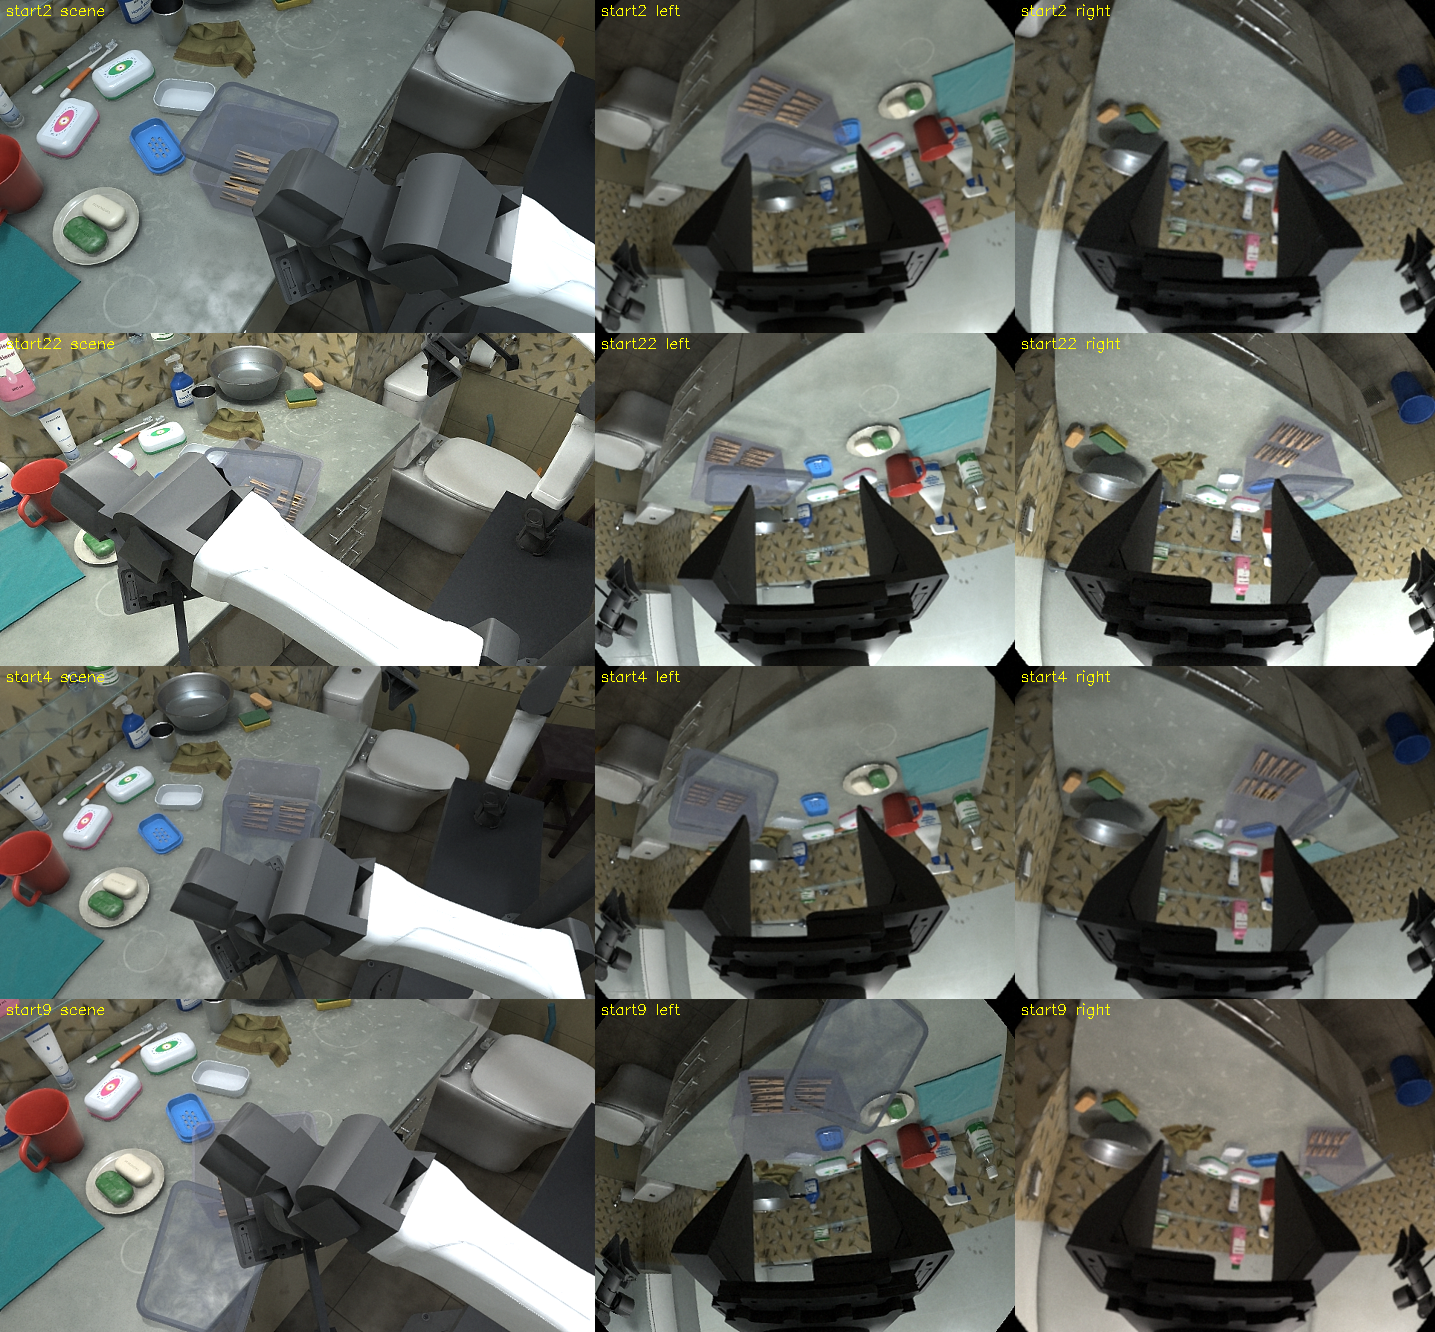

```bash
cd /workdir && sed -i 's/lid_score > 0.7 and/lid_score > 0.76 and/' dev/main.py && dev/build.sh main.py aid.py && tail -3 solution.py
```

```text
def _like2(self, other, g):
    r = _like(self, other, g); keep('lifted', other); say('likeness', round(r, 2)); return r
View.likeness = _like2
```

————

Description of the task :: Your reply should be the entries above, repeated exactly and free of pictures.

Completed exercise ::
```bash
cd /workdir && sed -i 's/lid_score > 0.7 and/lid_score > 0.76 and/' dev/main.py && dev/build.sh main.py aid.py && tail -3 solution.py
```

```text
def _like2(self, other, g):
    r = _like(self, other, g); keep('lifted', other); say('likeness', round(r, 2)); return r
View.likeness = _like2
```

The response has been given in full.